Par Elias Jabbour*
La grande question est de savoir si la financiarisation continuera à se dérouler sans heurts ou non. Voici le "x" de la question.
La tendance est maintenant de parler d'« éteindre les lumières du néolibéralisme ». Juste pour vous rappeler que cette vulgate comme Paulo Guedes, Mansueto de Almeida, Marcos Lisboa, Samuel Pessoa et autres ordures n'a jamais été appliquée par aucune économie qui avait un pays comme les États-Unis, l'Allemagne, le Japon, enfin le G-7. La Silicon Valley est plus proche de Rudolf Hilferding que de Milton Friedman ou de Friedrich Hayek. Les achats publics stimulent la recherche scientifique de pointe des milliardaires dans bon nombre de ces pays. Les banques de développement existaient en Allemagne avant la naissance du père de Ludwig von Mises.
Aucun technocrate dans les pays susmentionnés ne croit au "marché libre", à "l'environnement des affaires". Je soupçonne qu'ils ne croient même pas beaucoup à la microéconomie. Ce ne sont que des bêtises qui sont enseignées aux jeunes en voie de déshumanisation dans les cours d'économie à la périphérie du système. La grande question est de savoir si la financiarisation continuera à se dérouler sans heurts ou non. Voici le "x" de la question.
Pour qu'elle reflue, de nouveaux pactes sociaux doivent être construits. Wall Street il doit revoir ses sièges « démocratiquement » remportés à la Chambre des représentants des États-Unis et dans l'Union européenne pour assouplir complètement ses règles budgétaires. Les banques allemandes « promotrices de la démocratie et de la liberté d'expression » dans des pays comme la Grèce seront-elles prêtes à perdre ?

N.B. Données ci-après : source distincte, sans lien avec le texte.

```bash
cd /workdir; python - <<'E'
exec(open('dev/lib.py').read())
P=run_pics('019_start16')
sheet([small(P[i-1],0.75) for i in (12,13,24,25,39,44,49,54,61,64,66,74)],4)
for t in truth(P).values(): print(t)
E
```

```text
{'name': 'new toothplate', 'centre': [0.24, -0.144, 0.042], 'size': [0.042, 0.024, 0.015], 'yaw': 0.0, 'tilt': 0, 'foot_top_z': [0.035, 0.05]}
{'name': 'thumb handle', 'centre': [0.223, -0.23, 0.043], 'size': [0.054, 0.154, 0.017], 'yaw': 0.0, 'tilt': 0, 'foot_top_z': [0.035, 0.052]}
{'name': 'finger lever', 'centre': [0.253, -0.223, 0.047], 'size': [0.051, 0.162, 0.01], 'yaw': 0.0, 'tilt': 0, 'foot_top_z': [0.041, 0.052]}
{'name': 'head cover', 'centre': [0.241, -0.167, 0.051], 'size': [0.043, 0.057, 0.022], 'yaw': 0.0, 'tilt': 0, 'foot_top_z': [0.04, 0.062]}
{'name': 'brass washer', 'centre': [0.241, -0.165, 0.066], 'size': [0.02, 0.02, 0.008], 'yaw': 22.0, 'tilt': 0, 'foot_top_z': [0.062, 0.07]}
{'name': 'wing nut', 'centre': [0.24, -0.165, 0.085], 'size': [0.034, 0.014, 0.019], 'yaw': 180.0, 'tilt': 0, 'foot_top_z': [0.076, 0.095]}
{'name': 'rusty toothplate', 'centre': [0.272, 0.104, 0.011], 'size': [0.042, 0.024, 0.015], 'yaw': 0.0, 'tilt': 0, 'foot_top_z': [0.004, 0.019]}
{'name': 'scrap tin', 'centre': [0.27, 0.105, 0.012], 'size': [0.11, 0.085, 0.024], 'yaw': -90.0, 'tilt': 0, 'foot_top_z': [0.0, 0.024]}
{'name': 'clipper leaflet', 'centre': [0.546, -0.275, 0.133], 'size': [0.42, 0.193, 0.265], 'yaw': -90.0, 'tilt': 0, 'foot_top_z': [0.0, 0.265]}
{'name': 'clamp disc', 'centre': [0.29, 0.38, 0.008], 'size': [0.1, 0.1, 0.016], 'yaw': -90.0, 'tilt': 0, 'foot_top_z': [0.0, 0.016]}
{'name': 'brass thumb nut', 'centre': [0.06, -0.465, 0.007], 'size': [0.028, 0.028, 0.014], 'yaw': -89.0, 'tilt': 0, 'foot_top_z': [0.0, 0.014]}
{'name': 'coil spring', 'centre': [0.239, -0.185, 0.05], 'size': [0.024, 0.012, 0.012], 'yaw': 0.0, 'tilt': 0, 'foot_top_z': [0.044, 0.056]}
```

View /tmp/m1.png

éditorial récent de Financial Times admet que l'Etat devra reprendre (regardez les innocents étudiants en économie : reprendre) sa place à la tête de l'économie. Peux tu croire? Autrement dit, la financiarisation reculera, les banques se mettront les menottes et une paix perpétuelle émergera après la pandémie. Personnellement je n'y crois pas.
Même le poids de ce que j'appelle la reconstruction, dans le monde capitaliste, des anciennes économies de projection exigera beaucoup de lutte, de sensibilisation sociale de la part de millions de travailleurs et du soi-disant « précariat ». L'économie du design est synonyme d'une économie centrée sur la réalisation de grands projets et qui a la demande comme moteur. Pour que cela se produise sous le capitalisme (cela se produit déjà en Chine, sous la bannière d'une « nouvelle économie du design »), les « mecs » devront rendre leurs bagues et leurs doigts.
Pendant ce temps, des intellectuels de gauche (je ne citerai pas de noms pour ne pas toucher aux sensibilités. J'avance que ce sont des étrangers et que des articles circulent sur la soi-disant "soupe de Wuhan". Au Brésil, il y a un philosophe qui est prodigue) alimentent leurs réseaux de fans avec leurs « macumbarias » qui font pleurer le public. Ce sont des odes contre la société de consommation et la possibilité de réinventer le communisme à communautés agraires égalitaires. Ils restent piégés dans des notions eurocentriques et pauvres sur la Chine, à commencer par le faux apparenté (l'« euphémisme des euphémismes ») du « capitalisme d'État ».
Aucun d'entre eux ne peut voir les vertus de cette expérience. Les virages et les mouvements sont accompagnés d'une reconnaissance. Tout le monde qualifie cette expérience de 2200 ans de l'État national de « dictature », voire de prochain impérialisme. Aucun d'eux ne traite la question avec la rigidité de l'historicisme germanique ou l'humanisme primitif des philosophies nées dans la vallée du Yangtsé et du fleuve Jaune. Au fond, ce ne sont que des intellectuels de la campagne coloniale, aussi cruels que l'étaient autrefois les Japonais à Nanjing.
A droite (financiarisation) une impasse majeure alimentant le chaos systémique de Barack Obama à Donald Trump. A gauche, le blocage mental sur ce que peut enseigner au monde la nouvelle économie de projet (variation de niveau supérieur du socialisme), qui a prouvé sa supériorité en mettant fin à une quarantaine en 72 jours, empêchera la gauche d'envisager une alternative à l'impasse qui viendra après la pandémie. Elle continuera d'être l'otage des utopies et des charlatans intellectuels comme ceux qui façonnent l'esprit de notre jeunesse.
La vérité qui vient de Chine mettra longtemps à s'imposer au vieil homme. Sortir 840 millions de personnes de la pauvreté en quatre décennies n'est rien.
Nous allons vivre une autre étape de chaos systémique.
*Elias Jabbour Il est titulaire d'un doctorat en géographie de l'USP et est professeur associé à la Faculté des sciences économiques du FCE-UERJ.